A entrega ocorreu dois dias depois de policiais terem feito busca e apreensão na portaria do Vivendas da Barra em busca da planilha de controle de entrada de visitantes. Na planilha estava registrado o contato feito pelo porteiro com a casa 58, de Bolsonaro.
Neste mesmo dia, o porteiro foi ouvido e confirmou que tinha falado com alguém na casa de Bolsonaro. Dois dias depois, ele foi ouvido novamente e repetiu a mesma declaração.

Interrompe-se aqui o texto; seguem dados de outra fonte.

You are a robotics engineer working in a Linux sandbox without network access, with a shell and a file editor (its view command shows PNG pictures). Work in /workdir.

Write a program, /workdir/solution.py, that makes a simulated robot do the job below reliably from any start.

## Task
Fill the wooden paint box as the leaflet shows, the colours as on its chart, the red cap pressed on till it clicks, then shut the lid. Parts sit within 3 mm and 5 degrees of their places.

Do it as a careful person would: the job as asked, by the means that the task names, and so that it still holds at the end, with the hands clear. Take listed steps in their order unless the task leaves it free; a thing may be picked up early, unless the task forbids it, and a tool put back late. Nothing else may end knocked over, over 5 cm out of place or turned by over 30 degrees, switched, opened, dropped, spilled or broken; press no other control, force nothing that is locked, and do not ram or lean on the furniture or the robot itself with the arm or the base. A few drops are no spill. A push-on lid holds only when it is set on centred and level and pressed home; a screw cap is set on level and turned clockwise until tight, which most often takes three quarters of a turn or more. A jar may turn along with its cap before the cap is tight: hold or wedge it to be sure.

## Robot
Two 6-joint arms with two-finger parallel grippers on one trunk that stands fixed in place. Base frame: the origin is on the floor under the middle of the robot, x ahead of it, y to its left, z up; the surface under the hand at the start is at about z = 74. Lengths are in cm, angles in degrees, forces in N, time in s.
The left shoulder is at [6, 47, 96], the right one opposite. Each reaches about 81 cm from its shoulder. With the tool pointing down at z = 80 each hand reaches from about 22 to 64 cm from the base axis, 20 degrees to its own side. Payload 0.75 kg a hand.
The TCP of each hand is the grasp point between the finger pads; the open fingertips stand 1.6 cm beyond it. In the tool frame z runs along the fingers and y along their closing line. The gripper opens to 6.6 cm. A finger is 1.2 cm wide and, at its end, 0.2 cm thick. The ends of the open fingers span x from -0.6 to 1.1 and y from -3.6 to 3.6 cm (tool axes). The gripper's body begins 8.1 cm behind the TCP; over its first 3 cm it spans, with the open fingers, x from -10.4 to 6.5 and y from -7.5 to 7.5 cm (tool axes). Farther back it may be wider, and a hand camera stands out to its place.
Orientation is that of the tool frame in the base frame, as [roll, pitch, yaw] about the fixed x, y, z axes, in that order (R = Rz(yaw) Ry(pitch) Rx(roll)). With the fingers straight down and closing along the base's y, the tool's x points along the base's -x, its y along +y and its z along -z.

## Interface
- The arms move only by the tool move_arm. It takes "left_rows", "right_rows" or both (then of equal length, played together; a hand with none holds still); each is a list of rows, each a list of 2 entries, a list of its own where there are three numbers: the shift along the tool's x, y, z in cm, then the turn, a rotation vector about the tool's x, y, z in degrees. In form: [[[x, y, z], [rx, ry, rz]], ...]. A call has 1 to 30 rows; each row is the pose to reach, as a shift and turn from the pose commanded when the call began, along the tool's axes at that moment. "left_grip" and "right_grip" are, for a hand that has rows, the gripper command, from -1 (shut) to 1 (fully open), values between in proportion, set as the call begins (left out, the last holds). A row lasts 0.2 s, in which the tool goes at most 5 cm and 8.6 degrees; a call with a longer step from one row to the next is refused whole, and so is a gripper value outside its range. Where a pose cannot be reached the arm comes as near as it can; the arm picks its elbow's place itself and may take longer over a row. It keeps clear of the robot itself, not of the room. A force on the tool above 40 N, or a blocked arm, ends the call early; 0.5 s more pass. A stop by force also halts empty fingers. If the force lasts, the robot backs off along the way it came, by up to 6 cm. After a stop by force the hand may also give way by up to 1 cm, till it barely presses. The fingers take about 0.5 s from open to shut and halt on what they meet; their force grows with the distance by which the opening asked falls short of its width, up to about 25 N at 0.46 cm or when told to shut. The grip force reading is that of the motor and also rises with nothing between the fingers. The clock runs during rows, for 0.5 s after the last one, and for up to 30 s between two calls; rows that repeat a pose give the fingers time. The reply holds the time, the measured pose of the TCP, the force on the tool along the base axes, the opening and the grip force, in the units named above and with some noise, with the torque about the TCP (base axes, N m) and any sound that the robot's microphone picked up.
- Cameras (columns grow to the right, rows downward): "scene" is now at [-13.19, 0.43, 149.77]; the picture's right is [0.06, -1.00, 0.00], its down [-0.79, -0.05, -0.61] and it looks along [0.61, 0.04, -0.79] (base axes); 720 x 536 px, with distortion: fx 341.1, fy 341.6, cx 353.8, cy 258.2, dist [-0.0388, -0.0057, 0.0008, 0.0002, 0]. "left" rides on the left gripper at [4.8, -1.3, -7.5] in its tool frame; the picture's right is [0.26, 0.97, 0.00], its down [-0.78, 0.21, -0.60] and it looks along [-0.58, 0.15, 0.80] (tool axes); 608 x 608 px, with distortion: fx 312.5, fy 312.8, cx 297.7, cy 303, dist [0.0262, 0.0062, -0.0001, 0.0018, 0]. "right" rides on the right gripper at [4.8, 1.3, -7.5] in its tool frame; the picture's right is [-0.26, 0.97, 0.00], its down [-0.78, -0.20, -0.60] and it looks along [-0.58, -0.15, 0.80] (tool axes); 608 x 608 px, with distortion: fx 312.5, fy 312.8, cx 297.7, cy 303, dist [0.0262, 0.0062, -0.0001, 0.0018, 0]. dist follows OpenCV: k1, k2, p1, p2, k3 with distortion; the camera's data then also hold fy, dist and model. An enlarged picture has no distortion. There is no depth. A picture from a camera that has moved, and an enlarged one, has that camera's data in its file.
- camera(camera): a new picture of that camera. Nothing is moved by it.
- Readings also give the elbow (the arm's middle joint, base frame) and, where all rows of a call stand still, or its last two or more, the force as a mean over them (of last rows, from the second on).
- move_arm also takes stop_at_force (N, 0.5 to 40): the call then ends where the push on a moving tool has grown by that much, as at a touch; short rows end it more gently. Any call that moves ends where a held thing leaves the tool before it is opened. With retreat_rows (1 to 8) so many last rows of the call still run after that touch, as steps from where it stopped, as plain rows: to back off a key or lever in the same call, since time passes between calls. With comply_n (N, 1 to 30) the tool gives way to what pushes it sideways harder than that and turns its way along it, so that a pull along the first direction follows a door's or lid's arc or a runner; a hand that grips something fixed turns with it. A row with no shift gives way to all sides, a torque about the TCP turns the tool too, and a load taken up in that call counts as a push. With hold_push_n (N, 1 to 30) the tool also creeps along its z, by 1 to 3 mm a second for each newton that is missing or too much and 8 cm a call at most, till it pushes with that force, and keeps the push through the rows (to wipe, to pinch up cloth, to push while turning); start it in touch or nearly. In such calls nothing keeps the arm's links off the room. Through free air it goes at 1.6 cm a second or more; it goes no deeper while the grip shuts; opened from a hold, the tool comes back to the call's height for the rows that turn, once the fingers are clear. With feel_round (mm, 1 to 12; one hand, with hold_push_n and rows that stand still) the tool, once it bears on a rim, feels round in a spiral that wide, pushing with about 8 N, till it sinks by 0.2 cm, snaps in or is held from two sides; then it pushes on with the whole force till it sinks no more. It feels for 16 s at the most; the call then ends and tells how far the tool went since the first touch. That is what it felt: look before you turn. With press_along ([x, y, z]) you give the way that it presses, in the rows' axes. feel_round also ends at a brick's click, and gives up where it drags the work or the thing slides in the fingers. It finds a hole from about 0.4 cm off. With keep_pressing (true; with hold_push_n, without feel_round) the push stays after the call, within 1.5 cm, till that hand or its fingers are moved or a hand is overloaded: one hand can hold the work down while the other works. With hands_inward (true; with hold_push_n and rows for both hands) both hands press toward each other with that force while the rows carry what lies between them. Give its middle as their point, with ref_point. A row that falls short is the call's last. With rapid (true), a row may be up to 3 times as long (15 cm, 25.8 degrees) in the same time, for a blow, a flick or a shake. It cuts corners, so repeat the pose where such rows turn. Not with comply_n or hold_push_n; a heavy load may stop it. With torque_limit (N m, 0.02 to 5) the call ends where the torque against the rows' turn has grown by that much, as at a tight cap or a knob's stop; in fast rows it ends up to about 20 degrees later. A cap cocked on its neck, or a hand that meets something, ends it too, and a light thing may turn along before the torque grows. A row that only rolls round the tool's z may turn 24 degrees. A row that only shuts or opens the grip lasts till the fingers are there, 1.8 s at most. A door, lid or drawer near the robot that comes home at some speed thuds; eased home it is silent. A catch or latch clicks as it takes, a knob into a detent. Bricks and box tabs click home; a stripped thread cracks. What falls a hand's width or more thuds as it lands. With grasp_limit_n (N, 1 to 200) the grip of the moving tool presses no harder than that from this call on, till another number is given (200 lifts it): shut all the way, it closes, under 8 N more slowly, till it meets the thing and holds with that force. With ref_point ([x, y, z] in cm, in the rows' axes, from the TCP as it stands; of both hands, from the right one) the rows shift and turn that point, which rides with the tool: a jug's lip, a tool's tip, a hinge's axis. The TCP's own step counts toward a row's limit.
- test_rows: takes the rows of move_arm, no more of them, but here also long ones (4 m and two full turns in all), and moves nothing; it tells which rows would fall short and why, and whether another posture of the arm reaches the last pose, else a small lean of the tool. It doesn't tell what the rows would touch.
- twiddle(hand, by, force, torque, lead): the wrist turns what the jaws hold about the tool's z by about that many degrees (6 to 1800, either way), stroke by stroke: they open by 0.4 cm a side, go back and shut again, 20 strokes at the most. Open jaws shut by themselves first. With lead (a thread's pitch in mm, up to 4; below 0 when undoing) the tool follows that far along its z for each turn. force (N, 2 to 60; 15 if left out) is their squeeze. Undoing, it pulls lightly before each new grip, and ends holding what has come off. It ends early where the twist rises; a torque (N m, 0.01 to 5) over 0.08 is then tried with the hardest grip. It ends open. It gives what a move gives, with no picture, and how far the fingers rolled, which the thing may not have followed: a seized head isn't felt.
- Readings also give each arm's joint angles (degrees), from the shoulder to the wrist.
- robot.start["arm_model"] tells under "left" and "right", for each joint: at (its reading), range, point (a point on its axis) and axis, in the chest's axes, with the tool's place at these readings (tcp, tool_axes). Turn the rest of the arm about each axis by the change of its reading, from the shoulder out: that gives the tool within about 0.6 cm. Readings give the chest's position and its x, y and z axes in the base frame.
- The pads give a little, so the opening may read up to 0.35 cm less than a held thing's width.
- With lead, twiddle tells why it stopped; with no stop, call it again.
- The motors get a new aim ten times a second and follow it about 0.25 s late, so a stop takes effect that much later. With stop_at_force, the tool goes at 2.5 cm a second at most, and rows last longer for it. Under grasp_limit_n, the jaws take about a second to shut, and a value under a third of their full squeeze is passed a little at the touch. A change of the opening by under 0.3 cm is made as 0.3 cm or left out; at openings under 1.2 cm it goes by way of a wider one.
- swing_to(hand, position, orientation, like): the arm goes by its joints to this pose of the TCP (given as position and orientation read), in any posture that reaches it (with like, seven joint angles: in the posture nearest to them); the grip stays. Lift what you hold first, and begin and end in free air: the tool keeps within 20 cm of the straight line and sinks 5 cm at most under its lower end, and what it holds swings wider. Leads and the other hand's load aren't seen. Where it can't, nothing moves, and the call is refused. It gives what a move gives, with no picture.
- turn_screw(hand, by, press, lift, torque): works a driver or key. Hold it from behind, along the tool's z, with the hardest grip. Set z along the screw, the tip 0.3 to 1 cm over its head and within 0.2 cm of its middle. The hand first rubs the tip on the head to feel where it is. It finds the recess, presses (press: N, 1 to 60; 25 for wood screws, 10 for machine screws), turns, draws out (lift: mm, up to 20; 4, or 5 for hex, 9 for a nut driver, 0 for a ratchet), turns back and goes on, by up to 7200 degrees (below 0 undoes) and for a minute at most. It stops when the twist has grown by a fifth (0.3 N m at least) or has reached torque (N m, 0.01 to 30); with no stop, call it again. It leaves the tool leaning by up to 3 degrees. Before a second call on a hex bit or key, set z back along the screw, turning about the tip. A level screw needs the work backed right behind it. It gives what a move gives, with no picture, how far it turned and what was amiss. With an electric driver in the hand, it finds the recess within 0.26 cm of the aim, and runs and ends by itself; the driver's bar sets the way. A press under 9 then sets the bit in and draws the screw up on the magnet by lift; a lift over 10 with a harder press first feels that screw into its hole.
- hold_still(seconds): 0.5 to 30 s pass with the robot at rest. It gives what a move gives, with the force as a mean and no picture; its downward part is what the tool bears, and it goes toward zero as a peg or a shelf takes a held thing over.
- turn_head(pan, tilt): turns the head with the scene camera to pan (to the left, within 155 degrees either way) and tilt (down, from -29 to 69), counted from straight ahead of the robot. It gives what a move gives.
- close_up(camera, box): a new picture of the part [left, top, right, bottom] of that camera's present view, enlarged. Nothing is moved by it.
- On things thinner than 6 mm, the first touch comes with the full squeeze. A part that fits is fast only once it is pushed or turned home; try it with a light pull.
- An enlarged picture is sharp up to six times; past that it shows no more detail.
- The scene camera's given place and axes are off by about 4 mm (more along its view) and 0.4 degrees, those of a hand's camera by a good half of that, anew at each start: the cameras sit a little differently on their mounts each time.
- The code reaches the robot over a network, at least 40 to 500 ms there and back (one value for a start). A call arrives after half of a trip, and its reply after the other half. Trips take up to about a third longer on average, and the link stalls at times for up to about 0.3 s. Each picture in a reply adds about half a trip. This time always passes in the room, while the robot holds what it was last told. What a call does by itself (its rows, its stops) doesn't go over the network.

No início das investigações, como na planilha de registro de entradas e saídas do condomínio não estava registrada nenhuma comunicação com a casa 65/66, de Ronnie Lessa, o MP não pediu a sua apreensão.
No entanto, após a prisão de Lessa, em março, foi possível acessar dados de seu celular. Nele os investigadores notaram que a mulher de Lessa enviou para o marido, em janeiro, uma foto da planilha de entrada do condomínio que indicava acesso de Queiroz à casa 58.
O envio da foto se deu com o início da Operação “Os Intocáveis” contra milicianos de Rio das Pedras. Junto com a foto da planilha havia uma mensagem da mulher de Lessa que dizia: “Liga para o Élcio”. Nesse momento os dois assassinos ainda estavam livres.
O presidente da Associação Brasileira de Criminalística, Leandro Cerqueira, afirmou à Folha de S. Paulo, que, sem acesso à máquina em que os arquivos foram gravados, não é possível identificar se um arquivo foi apagado ou renomeado.
“A edição pura e simples, se cortou alguma coisa, dá pra fazer [apenas com a cópia]. O arquivo pode não estar editado, mas pode ter sido trocado. Tem ‘n’ coisas que aí não é a perícia no áudio, é a perícia da informática. Para ver se não foi alterada a data ou qualquer outra coisa nesse sentido, tem que ter acesso ao equipamento original. A perícia vai lá, faz um espelho, e pericia o espelho, para garantir a idoneidade da prova”, afirmou.
Uma das promotoras responsáveis pelo caso Marielle e que participou da entrevista coletiva, Carmen Eliza Bastos de Carvalho, está sendo questionada pelo próprio Ministério Público. A cúpula do MP do Rio de Janeiro se reuniu na noite de quinta-feira (31) para discutir seu possível afastamento das investigações sobre a morte de Marielle Franco e Anderson Gomes. Carmen Eliza foi cabo eleitoral de Jair Bolsonaro.
A conclusão que se chega com esses dados é que as informações das procuradoras deixam lacunas inexplicáveis sobre o que ocorreu. Outra conclusão é de que é precipitada a afirmação de que o porteiro mentiu em seu depoimento.
São necessárias mais investigações para o esclarecimento deste episódio. Afinal, há muitas relações entre a família Bolsonaro e integrantes das milícias do Rio envolvidas no assassinato de Marielle.
O filho de Bolsonaro, Jair Renan, por exemplo, namorou a filha do pistoleiro Ronnie Lessa.
Adriano Nóbrega, atualmente foragido, chefe de Ronne Lessa no Escritório do Crime, espécie de central de assassinatos da milicia, foi homenageado duas vezes por Flávio Bolsonaro, inclusive com a Medalha Tiradentes, e tinha mulher e mãe empregadas em seu gabinete.
E, por fim, Bolsonaro tem foto abraçado com Élcio Queiroz. Por tudo isso, não teria motivos aparentes para o porteiro achar estranha a visita dele à casa do presidente.